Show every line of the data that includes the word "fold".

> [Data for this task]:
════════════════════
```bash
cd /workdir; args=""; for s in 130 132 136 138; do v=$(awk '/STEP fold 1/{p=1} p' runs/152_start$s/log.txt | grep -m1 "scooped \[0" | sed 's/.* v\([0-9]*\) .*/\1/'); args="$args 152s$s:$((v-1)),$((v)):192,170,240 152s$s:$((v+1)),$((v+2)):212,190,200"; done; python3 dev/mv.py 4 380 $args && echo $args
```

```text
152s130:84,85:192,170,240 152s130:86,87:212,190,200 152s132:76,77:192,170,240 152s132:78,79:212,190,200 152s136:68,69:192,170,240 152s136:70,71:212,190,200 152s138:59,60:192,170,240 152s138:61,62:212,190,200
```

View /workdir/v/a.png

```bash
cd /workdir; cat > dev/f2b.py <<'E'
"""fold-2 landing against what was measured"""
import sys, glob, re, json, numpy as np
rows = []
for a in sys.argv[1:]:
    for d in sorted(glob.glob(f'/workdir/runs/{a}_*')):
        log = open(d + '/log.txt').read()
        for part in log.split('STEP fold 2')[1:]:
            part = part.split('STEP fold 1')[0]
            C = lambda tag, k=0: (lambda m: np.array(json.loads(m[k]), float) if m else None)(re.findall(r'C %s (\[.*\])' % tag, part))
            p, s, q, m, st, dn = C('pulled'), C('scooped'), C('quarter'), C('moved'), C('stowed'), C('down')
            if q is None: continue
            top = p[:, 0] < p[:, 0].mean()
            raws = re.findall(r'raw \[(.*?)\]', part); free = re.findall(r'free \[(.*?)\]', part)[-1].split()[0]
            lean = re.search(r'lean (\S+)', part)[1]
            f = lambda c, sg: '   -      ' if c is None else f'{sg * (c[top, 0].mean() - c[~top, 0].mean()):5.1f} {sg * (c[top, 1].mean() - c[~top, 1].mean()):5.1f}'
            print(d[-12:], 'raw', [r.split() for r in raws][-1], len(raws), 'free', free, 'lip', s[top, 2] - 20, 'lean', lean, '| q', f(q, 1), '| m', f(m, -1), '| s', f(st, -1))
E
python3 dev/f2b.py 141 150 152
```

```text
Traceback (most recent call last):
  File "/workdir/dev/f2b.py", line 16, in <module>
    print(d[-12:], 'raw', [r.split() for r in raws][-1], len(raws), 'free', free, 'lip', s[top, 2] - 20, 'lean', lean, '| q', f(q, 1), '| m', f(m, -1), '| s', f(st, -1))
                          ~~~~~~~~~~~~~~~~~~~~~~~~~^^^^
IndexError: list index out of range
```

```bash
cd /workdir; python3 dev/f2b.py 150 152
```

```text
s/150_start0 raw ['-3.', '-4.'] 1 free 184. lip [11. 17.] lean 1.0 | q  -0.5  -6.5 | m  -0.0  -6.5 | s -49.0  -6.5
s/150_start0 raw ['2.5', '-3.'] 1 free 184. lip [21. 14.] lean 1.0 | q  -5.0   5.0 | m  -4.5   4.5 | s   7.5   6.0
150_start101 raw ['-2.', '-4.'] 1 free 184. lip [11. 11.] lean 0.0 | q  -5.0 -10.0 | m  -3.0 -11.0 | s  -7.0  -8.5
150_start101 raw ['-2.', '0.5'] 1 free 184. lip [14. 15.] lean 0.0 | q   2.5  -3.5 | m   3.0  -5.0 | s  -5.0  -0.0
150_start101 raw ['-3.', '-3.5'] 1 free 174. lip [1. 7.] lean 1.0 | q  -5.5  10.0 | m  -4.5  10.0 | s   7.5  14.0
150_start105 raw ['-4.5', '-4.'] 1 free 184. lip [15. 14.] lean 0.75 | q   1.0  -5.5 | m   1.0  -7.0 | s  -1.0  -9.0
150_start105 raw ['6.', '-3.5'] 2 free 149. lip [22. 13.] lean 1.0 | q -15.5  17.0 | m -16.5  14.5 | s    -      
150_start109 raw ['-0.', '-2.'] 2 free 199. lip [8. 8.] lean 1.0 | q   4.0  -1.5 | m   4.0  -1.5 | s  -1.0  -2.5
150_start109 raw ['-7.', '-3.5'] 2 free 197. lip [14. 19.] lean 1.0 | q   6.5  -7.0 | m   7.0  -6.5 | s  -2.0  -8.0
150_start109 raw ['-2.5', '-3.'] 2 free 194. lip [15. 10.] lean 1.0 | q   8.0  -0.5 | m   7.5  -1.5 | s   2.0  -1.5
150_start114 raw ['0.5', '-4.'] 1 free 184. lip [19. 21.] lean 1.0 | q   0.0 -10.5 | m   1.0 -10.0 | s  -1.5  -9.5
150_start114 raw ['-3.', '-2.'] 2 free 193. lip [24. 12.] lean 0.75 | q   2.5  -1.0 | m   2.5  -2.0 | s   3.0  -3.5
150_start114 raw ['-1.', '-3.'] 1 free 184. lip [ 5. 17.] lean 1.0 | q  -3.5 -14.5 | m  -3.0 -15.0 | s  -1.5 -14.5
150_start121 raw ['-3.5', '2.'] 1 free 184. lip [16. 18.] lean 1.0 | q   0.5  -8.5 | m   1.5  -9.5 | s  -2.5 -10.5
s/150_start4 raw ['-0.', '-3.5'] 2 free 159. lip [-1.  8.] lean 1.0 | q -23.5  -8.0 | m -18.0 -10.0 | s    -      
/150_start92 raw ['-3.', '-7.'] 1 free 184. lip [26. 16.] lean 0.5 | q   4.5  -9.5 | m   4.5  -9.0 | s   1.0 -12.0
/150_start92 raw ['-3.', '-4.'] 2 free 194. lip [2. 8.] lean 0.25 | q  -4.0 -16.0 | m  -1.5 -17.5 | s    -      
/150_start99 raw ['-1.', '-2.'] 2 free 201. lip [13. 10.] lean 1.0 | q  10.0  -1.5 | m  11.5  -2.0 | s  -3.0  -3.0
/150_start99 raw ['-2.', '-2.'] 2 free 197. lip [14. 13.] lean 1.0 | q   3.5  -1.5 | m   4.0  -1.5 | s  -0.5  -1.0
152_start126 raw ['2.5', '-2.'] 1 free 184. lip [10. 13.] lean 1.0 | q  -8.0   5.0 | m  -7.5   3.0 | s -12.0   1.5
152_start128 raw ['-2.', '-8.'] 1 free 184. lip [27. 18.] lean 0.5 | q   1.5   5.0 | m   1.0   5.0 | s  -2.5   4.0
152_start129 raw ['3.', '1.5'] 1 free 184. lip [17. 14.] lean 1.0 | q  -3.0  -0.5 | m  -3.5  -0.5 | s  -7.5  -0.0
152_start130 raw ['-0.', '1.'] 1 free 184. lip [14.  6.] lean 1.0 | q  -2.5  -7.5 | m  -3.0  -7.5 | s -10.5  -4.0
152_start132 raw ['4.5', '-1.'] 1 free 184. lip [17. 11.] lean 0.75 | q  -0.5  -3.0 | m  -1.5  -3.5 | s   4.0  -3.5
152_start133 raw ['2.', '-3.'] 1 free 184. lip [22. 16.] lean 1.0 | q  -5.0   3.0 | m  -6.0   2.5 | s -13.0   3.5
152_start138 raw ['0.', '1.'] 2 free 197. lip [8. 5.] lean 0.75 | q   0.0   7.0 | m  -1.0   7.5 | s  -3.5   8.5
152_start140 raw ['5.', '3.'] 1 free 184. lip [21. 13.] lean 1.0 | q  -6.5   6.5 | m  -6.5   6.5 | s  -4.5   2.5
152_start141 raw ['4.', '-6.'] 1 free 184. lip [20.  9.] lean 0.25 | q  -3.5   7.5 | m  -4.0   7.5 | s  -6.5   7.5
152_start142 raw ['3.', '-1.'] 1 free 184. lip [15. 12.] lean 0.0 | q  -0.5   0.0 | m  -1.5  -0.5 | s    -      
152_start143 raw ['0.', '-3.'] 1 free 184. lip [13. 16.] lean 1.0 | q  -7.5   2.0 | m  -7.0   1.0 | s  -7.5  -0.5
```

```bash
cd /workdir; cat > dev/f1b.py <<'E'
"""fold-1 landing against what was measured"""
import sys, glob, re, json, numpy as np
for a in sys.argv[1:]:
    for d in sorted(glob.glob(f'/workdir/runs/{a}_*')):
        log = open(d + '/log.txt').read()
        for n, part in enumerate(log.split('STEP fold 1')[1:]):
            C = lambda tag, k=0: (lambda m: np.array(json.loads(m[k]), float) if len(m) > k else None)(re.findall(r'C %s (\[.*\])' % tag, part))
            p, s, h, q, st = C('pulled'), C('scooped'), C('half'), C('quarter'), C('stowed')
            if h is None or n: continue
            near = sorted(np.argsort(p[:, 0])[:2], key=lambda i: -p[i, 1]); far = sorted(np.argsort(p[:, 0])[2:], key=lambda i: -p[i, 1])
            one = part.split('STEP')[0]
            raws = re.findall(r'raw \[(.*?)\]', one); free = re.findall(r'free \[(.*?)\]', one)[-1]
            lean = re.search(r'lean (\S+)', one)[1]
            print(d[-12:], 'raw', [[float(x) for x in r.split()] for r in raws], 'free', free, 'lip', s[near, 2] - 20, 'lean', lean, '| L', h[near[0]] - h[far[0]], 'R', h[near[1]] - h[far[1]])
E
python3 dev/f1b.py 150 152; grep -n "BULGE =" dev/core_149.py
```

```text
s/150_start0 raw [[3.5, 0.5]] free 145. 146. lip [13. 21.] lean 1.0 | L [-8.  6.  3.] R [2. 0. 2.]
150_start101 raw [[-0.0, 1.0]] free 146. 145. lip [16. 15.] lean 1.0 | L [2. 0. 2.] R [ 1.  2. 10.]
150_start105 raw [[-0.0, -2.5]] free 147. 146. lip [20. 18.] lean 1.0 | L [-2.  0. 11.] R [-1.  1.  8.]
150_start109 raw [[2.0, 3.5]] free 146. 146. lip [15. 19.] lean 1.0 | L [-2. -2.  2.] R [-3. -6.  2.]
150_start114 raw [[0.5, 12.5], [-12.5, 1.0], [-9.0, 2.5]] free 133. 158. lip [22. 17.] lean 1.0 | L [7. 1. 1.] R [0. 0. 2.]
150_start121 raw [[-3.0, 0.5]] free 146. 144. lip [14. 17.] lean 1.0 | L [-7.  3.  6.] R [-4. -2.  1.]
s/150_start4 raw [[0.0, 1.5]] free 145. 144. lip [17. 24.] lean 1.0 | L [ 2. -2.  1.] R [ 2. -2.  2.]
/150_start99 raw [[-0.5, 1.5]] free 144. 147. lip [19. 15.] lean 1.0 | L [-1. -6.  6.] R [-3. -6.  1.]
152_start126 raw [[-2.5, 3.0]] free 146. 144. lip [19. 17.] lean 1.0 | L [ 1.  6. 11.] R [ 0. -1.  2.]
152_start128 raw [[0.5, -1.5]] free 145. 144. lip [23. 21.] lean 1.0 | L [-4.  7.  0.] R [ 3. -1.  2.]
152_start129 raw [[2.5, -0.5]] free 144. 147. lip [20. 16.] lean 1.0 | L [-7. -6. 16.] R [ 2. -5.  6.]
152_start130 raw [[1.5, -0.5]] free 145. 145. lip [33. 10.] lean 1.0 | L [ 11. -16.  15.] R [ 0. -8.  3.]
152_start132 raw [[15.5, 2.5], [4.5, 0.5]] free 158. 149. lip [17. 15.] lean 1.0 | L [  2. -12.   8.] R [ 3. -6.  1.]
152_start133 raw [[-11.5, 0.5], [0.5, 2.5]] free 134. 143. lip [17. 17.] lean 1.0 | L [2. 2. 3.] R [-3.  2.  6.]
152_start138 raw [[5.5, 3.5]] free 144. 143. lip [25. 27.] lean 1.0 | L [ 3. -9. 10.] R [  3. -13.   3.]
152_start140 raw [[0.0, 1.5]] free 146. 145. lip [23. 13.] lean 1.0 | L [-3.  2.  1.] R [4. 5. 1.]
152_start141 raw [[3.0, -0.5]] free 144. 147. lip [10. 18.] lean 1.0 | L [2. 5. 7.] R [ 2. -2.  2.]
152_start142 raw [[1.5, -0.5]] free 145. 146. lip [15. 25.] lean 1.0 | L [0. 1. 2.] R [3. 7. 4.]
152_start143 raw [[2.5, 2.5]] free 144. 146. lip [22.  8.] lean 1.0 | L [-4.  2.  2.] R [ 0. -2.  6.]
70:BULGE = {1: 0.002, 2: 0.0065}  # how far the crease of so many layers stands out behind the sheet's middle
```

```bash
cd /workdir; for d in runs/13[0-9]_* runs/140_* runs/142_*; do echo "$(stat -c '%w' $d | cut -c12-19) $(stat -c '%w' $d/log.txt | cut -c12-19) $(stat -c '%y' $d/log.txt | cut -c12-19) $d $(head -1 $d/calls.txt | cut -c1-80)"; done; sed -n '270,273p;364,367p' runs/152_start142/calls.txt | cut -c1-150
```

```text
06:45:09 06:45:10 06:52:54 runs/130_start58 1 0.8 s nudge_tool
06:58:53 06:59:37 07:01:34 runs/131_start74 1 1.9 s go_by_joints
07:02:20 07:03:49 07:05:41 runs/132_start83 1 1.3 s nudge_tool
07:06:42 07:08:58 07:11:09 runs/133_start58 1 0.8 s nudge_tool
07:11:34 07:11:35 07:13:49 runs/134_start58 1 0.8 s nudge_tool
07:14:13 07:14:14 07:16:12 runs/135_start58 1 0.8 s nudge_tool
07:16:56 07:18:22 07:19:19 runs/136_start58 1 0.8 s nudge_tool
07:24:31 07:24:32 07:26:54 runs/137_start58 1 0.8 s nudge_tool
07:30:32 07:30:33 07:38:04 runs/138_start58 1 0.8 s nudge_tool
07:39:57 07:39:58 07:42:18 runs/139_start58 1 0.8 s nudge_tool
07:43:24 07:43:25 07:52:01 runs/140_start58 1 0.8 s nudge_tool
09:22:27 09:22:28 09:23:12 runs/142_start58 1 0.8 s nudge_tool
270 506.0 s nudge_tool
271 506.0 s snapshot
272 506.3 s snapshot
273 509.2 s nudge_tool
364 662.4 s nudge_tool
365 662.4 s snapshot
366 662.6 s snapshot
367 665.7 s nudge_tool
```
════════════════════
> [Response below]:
cd /workdir; args=""; for s in 130 132 136 138; do v=$(awk '/STEP fold 1/{p=1} p' runs/152_start$s/log.txt | grep -m1 "scooped \[0" | sed 's/.* v\([0-9]*\) .*/\1/'); args="$args 152s$s:$((v-1)),$((v)):192,170,240 152s$s:$((v+1)),$((v+2)):212,190,200"; done; python3 dev/mv.py 4 380 $args && echo $args
"""fold-2 landing against what was measured"""
        for part in log.split('STEP fold 2')[1:]:
            part = part.split('STEP fold 1')[0]
"""fold-1 landing against what was measured"""
        for n, part in enumerate(log.split('STEP fold 1')[1:]):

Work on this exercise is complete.